Parvovirus is one of the most devastating diseases that can infect your puppy. Parvovirus, or parvo as it’s more commonly known, attacks the digestive system of your puppy, killing off the small villi in the stomach and intestines, causing severe vomiting, diarrhea, dehydration and the inability to retain nutrients. Puppies can survive parvo, but only if it is caught early on and treated quickly. Caring for a puppy with parvo can take considerable time and effort, but having a happy, healthy puppy is well worth the effort.
Things You'll Need
- Old blankets
- Puppy training pads
- Gatorade or Pedialyte
- Baby food
- Large syringe
- Kennel disinfectant
Take your puppy to the veterinarian as soon as you notice any signs of illness such as vomiting or lethargy. Parvo is a very fast-acting virus and your puppy can die if it is not treated promptly. Your vet will treat the puppy with intravenous fluids and medication, and send him home with you for further care.
Set up your pup’s crate in an easy to clean area such as the bathroom. Puppies with parvo often vomit and have recurring diarrhea, so the fewer surfaces to wipe down the easier cleaning up after him will be.
Line his crate with an old blanket and a few puppy training pads. The training pads will catch the majority of the mess and the blanket will make your puppy more comfortable while in the crate. Make sure the blanket is one you do not want to keep, as you will need to throw it away once your puppy recovers.
Offer your puppy a bowl of Gatorade or Pedialyte.
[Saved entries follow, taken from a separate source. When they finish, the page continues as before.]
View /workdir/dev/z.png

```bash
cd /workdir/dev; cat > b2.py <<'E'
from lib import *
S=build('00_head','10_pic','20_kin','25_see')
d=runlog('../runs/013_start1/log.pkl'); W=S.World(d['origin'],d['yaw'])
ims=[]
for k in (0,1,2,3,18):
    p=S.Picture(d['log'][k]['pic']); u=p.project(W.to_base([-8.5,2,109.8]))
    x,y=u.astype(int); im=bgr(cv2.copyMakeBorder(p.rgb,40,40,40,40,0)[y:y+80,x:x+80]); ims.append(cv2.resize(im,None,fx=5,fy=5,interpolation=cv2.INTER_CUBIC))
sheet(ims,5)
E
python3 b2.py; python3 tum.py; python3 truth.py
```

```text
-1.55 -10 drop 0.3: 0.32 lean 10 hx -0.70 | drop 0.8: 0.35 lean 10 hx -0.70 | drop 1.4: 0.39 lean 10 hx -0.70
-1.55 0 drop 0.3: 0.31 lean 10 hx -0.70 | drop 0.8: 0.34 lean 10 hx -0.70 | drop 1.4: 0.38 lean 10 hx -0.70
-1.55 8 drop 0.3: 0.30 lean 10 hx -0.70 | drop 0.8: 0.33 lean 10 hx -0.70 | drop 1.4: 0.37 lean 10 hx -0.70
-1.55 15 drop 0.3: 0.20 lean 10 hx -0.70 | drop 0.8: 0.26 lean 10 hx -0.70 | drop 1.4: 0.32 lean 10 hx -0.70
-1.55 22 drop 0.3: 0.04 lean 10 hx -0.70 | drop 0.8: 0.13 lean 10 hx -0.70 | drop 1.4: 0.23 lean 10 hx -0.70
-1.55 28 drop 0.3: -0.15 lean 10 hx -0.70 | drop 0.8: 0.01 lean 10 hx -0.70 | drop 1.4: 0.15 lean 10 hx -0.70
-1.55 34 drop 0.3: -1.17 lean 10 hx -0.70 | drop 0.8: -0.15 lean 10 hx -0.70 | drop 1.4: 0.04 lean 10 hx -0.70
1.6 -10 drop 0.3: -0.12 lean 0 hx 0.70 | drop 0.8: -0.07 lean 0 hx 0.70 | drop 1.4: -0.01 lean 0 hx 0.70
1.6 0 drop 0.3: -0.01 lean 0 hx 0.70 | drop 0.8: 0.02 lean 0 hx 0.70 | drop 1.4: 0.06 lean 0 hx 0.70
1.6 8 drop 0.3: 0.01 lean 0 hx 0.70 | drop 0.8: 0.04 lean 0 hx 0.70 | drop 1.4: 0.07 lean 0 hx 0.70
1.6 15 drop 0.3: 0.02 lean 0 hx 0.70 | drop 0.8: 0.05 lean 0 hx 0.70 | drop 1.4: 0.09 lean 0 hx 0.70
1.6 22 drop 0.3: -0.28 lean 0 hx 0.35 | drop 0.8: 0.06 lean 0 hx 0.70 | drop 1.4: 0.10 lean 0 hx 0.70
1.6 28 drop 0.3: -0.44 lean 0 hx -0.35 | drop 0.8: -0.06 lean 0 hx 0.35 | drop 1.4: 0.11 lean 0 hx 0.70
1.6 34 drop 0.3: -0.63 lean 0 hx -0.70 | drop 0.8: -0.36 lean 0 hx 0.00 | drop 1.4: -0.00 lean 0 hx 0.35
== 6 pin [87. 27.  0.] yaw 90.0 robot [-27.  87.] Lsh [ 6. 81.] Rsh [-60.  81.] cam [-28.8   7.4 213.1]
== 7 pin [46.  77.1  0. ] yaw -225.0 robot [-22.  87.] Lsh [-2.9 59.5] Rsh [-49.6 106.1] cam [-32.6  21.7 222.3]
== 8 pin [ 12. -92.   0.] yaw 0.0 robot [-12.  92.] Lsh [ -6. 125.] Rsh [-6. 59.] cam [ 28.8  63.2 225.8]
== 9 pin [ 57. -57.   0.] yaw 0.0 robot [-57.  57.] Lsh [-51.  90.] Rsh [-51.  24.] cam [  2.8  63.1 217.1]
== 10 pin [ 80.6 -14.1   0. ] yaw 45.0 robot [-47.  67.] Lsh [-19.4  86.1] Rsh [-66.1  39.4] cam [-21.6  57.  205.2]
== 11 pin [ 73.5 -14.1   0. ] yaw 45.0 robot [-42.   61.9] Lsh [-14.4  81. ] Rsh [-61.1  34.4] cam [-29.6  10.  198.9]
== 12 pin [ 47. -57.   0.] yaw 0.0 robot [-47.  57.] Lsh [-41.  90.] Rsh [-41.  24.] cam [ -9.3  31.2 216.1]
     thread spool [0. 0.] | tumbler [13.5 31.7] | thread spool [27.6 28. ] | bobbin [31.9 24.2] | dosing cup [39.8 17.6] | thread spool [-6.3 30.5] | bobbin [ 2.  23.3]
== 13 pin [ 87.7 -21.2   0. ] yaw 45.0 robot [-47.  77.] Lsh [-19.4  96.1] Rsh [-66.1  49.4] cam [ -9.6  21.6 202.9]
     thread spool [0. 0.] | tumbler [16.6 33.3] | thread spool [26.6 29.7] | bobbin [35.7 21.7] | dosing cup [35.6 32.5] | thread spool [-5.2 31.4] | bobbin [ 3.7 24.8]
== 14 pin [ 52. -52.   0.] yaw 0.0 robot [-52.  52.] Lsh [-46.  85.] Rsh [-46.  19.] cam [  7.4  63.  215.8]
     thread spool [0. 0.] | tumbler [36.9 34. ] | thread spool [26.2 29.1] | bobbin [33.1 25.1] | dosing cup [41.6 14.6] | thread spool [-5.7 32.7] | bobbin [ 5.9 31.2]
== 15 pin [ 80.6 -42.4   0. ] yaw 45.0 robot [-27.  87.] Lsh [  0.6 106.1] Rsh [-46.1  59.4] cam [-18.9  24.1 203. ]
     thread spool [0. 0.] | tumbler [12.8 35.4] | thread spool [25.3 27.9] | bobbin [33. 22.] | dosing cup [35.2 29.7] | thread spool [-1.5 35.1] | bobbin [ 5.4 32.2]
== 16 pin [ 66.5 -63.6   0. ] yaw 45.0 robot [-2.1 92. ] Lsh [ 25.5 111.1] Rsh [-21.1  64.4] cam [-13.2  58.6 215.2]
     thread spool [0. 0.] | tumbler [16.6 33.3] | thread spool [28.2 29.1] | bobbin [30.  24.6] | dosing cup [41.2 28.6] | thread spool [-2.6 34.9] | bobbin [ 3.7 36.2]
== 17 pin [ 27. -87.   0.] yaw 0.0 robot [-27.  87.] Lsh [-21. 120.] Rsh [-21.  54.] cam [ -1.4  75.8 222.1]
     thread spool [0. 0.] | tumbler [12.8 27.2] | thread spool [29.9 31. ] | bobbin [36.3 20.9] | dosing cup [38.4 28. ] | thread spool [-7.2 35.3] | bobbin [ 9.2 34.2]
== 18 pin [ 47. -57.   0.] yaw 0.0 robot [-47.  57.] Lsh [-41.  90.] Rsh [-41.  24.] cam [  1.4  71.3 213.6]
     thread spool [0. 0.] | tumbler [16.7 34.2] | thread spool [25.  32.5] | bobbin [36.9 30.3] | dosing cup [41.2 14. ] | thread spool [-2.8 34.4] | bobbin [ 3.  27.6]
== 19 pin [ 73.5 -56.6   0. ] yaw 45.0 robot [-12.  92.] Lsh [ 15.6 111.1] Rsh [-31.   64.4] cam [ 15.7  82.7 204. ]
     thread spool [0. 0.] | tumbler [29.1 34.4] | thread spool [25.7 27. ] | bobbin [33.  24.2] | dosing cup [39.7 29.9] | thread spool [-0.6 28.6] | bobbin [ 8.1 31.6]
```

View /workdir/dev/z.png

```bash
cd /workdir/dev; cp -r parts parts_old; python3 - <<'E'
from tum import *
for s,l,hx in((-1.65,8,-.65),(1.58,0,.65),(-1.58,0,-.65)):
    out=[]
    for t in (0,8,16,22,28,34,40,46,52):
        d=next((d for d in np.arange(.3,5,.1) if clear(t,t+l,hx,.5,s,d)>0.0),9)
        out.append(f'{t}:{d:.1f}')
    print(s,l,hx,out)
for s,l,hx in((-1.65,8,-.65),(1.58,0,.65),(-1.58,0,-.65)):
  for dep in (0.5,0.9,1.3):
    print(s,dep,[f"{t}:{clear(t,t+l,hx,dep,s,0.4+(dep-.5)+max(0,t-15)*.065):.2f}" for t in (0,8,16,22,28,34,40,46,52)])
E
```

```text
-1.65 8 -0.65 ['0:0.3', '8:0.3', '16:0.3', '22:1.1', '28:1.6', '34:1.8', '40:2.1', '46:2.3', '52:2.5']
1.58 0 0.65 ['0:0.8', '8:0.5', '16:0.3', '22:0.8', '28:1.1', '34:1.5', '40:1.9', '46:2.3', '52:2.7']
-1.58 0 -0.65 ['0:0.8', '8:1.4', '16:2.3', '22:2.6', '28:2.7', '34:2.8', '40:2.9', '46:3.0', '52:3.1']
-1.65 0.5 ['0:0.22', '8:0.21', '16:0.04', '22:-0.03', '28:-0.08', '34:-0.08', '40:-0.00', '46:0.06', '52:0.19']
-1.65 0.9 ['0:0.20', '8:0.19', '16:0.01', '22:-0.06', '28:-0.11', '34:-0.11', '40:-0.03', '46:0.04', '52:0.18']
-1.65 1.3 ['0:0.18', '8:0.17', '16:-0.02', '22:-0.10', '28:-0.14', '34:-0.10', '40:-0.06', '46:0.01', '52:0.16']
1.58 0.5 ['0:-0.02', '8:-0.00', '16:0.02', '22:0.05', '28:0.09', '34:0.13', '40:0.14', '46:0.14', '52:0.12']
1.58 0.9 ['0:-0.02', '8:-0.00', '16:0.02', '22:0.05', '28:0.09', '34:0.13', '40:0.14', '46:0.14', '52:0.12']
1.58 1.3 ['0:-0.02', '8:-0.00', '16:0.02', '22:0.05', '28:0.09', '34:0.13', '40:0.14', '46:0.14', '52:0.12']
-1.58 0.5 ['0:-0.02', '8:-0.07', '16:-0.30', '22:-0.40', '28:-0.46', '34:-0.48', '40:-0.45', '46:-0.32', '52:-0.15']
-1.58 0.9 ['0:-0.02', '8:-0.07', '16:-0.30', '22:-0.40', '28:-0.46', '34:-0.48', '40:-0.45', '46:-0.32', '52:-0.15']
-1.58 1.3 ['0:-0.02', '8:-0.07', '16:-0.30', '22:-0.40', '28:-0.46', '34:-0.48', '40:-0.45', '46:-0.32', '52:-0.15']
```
Puppies with parvo often suffer from dehydration, and both of these drinks are full of vitamins and electrolytes that will help your puppy stabilize and begin the healing process. If he will not drink it readily, fill a large syringe with the liquid and force feed him by injecting small amounts into his mouth.
Feed your puppy small amounts of baby food as soon as he shows interest in food. Parvo suppresses the appetite and most puppies will not want to eat for a day or two, so don’t be discouraged if he refuses. Offer him a spoonful of baby food at a time, gently opening his mouth and placing the food on his tongue until he learns to lick it from the spoon himself. As he shows more appetite, add in a few handfuls of his normal food with the baby food every day until he resumes his normal feeding routine.
Disinfect the entire area as soon as your puppy shows no more signs of illness. Throw away the blanket and wipe down any surfaces that your puppy came in contact with. A kennel disinfectant purchased from your local pet store or vet’s office is designed to kill off germs and the parvovirus and will help prevent any other pets from becoming infected.
Tips & Warnings
- Be sure to wash your hands thoroughly with antibacterial soap after handling your puppy. Parvo cannot be transmitted to humans but you can spread the virus throughout your home if you are not careful.
- Never allow a sick puppy to come in contact with your other healthy pets. The parvovirus is highly contagious and can quickly infect entire households if proper precautions are not taken. Isolate your puppy as soon as you notice signs of illness and get him to the vet as soon as possible.